Depending on the severity and causation, not all of these symptoms can be controlled by force of will and management. Sometimes none of them can. Or all of them can. My point is that everybody’s experience of anxiety is different. It is hard work to manage these symptoms and function through them and sometimes it actually can’t be done without medical intervention and a whole lot of regular therapy.
When I talk about mental health solutions it is from the context of this-is-what-worked-for-us-try-it-if-you-like. That is why it saddens me to read articles like this one, which are full of incredibly valid points but are approached from the this-is-what-worked-for-me-and-you’re-an-asshole-who-isn’t-trying-hard-enough-if-it-doesn’t-work-for-you-too school of thought. Even though the author goes on to say that what worked for her won’t work for everyone and she ‘gets that’, the often vituperative post that follows that disclaimer points to anything but ‘getting’ other people’s experience of mental illness. The world is full of people who have never experienced mental illness, who don’t understand it and judge those of us with it as just not trying. We can’t be divided as a community, it is hard enough finding acceptance out there as it is.
One time I came across this picture on my Facebook.
I was shocked that this ill-informed, judgemental picture was shared by a girl I consider to be kind, compassionate and beautiful inside and out. After myself and another person commented that it had taken both of those things to keep us alive at various times in our lives she removed the picture and apologised. Having never had clinical depression she only knew that nature soothed her when she felt depressed and down.

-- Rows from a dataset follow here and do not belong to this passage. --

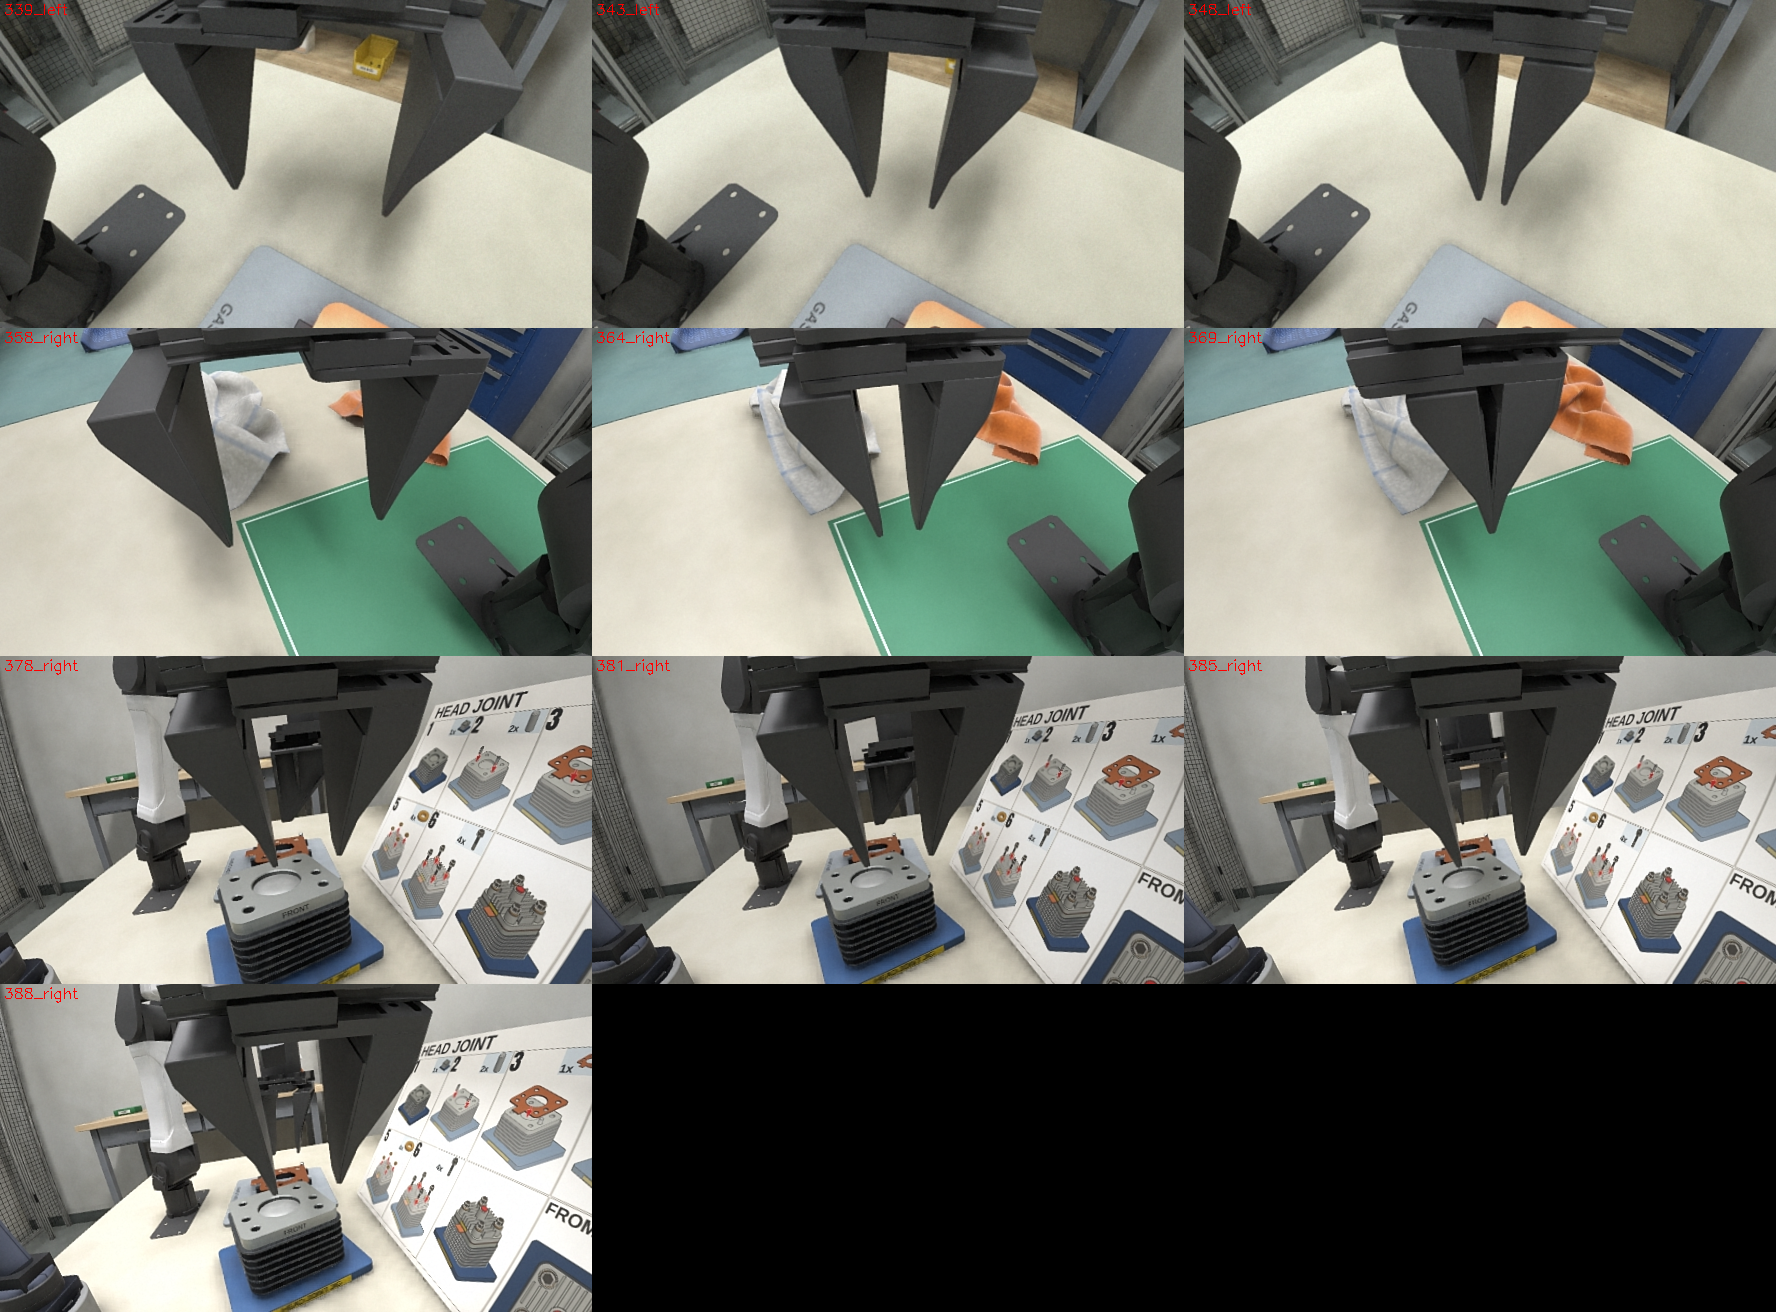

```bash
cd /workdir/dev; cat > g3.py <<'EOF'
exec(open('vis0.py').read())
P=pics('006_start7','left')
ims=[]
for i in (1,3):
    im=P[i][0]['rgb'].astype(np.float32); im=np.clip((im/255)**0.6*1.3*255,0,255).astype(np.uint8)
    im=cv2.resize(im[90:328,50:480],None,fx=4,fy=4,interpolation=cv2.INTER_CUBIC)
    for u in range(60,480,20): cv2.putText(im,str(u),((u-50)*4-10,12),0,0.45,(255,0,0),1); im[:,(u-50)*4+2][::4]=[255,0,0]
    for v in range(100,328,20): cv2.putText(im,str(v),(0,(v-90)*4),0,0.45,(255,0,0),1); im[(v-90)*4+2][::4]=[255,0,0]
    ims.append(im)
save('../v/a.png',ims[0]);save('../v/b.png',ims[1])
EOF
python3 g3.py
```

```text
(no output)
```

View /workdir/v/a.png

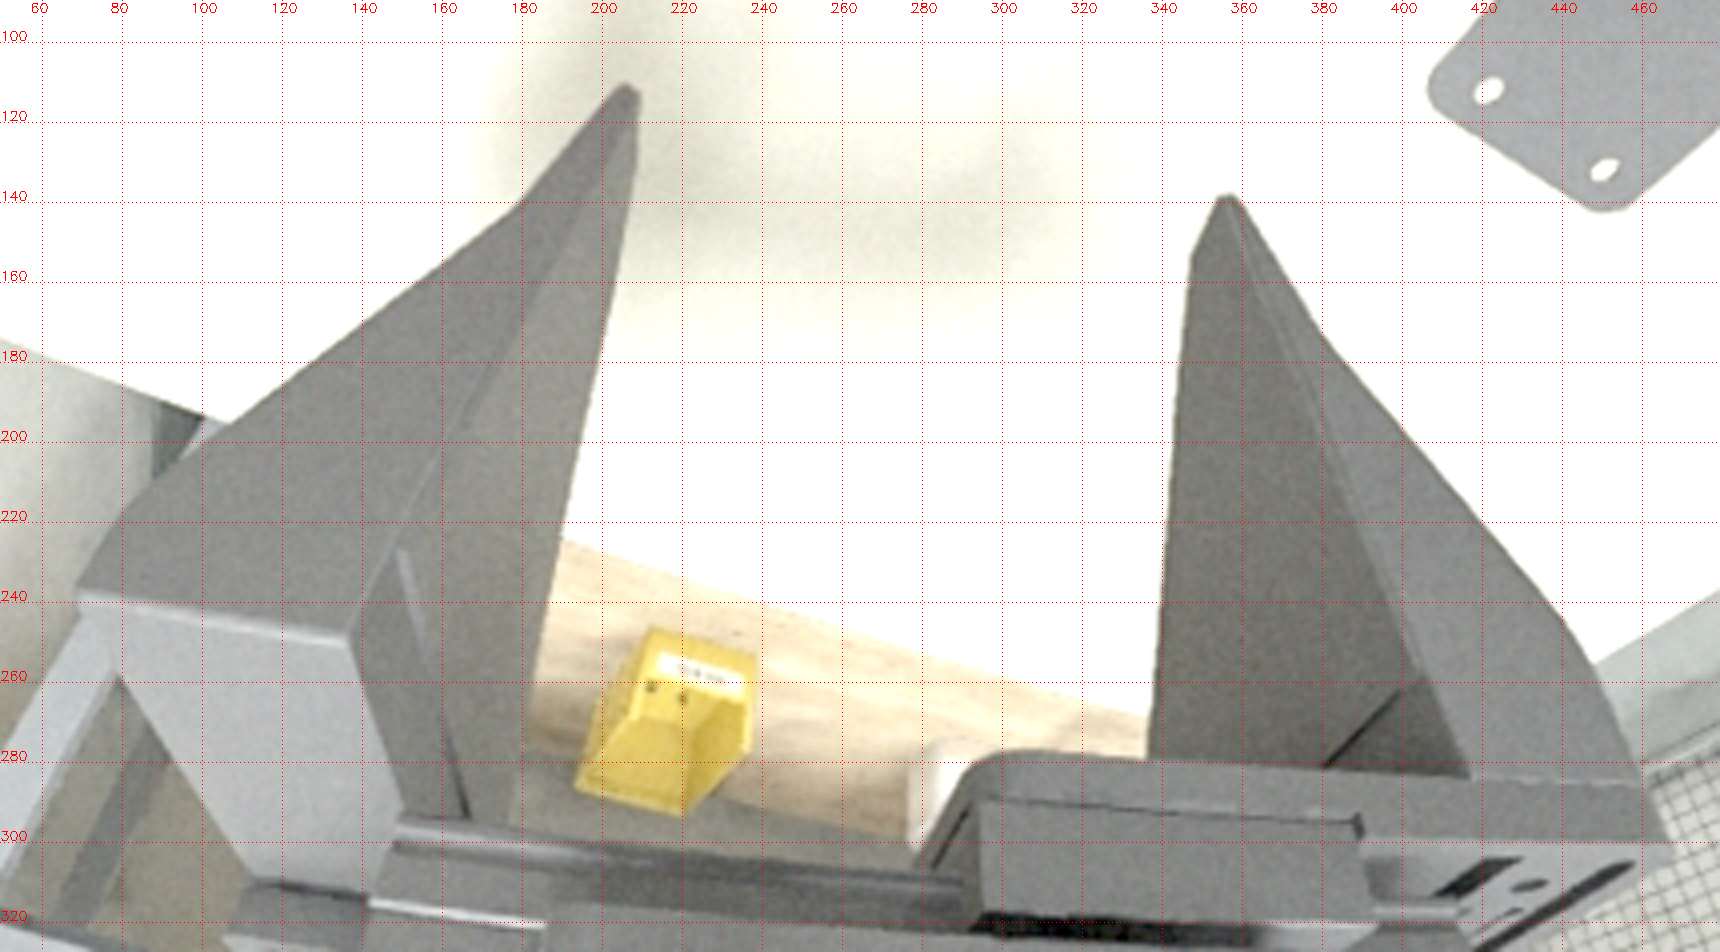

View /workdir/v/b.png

We could have used this moment of ignorance to rant and demand people see the world our way. But we didn’t. The wonderful thing about that experience was that it opened up a dialogue on what it is like to live with anxiety and depression. I shared with her one of my favourite, and seemingly hated by the author of the Asshole piece, comic strips by Robot Hugs that explains society’s attitude to mental health problems perfectly.
Now, from reading the aforementioned article it appears that the author is trying to support people into being proactive in their own mental health recovery. That in itself is a wonderful and important thing to put out there. It isn’t going to get better unless we work towards being better. But we don’t need to be judgemental and rude to help others achieve that goal. Both defining characteristics of an asshole, by the way. Weren’t we trying to avoid turning into assholes here?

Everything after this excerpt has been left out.